The solution is not to arbitrarily make it harder to go to college, though.

Your original point was just a silly strawman. If someone wants to go bum around for four years in college rather than going to work, they can (and do, in some cases) do that now. Anyone who can sign their name can get a student loan. That doesn't mean they're going to be able to sit on their asses for 4 years and not go to class. I know, because I tried that myself one semester. I found myself on academic probation shortly thereafter with the promise of being kicked out of school entirely if my grades did not improve. What you're describing simply does not exist in any meaningful way and giving students relief from the ridiculous tuition burden (followed by a lifetime of soul-crushing non-dischargeable debt) won't suddenly make it start happening.
you think the people who get degrees in [whatever] studies actually think there degrees have real life value equal to their costs? I think these students know full well that the value proposition isn't there, but they still choose to do it. If people are willing to pay to get worthless degrees now then why do you not think that would get worse in a society where these degrees are now free?

We do need to do a better job at educating kids on job prospects and career paths and should probably start that around 8th or 9th grade, but that is a separate issue.

I don't know what to say to you if you don't believe people can skate through college without doing much if any work. I have seen countless examples of people who get through college with much less work and lower grades than a reasonable application of their ability would explain. I myself am one and there are tens or hundreds of thousands more kids like this every year. I am sure you are also familiar with the people who have been taking undergrad classes for 5+ years which is also way too long.
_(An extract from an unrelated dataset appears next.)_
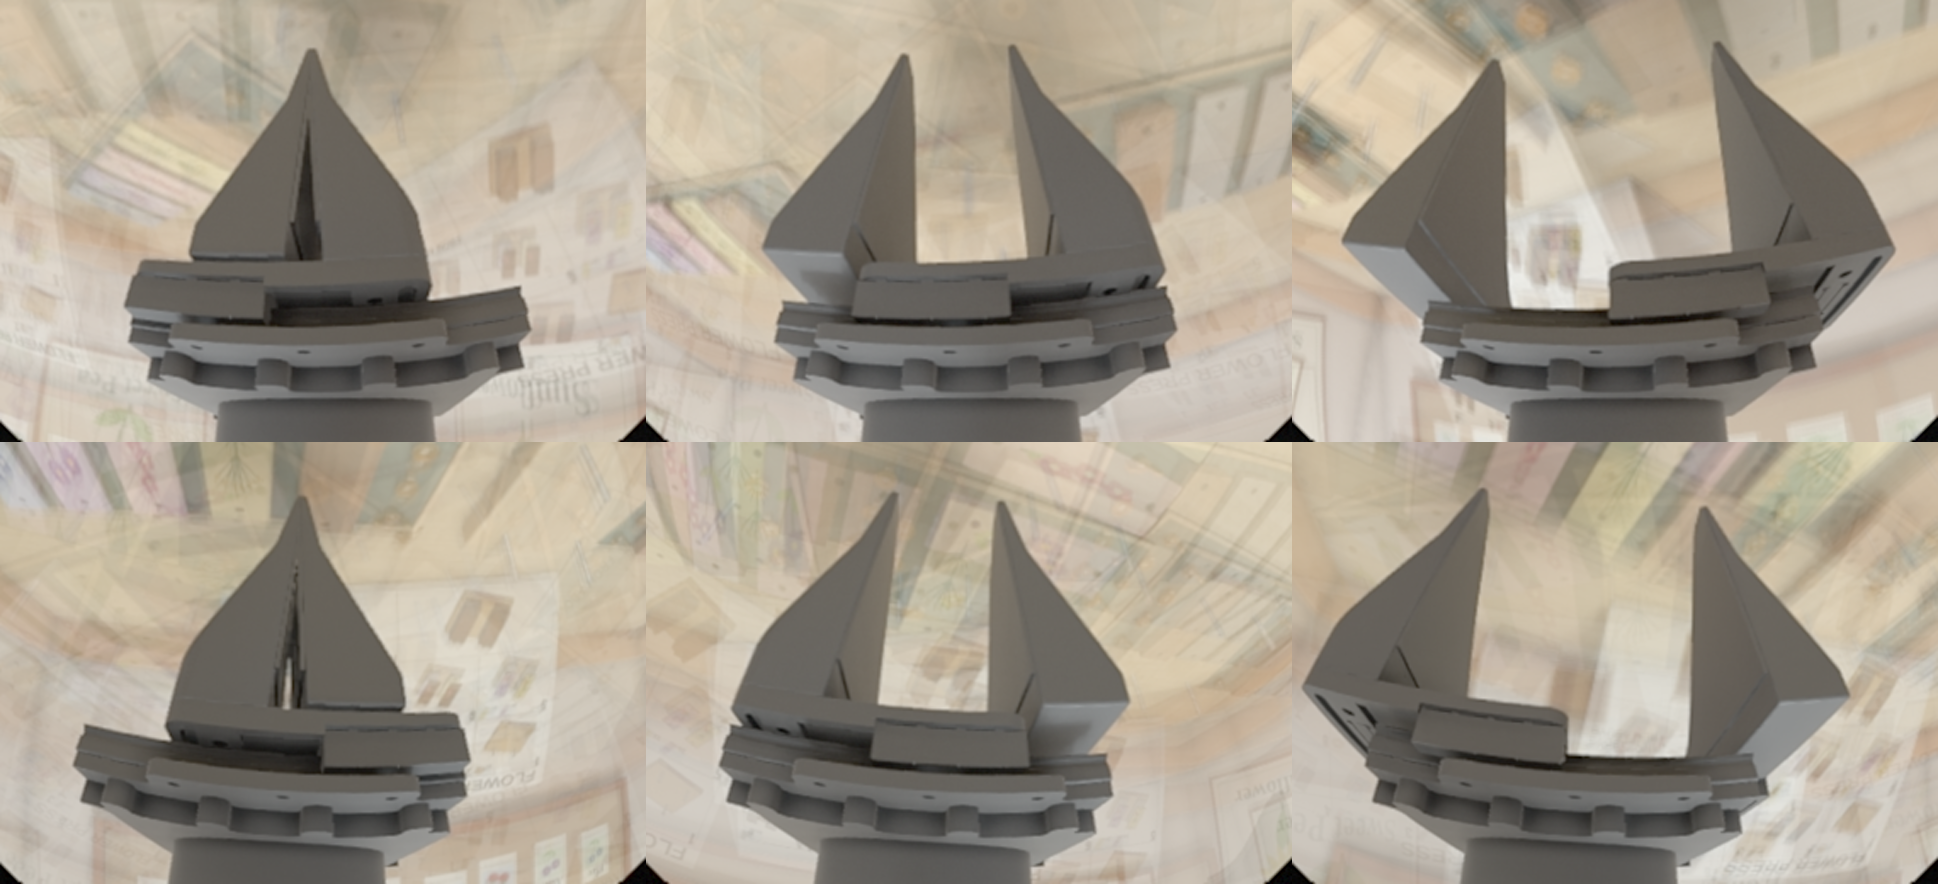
Also, the "ridiculous tuition burden" is overstated. For one, the highest priced schools are private and would not be affected by any of the current proposals. Neither Sanders nor anyone else with clout is proposing funding a change to the cost of private colleges so the people graduating with >$200k in debt are still going to be doing so. $10,000 a year at a state school is hardly an insurmountable or even worrisome burden for someone getting a degree that actually increases their earnings potential.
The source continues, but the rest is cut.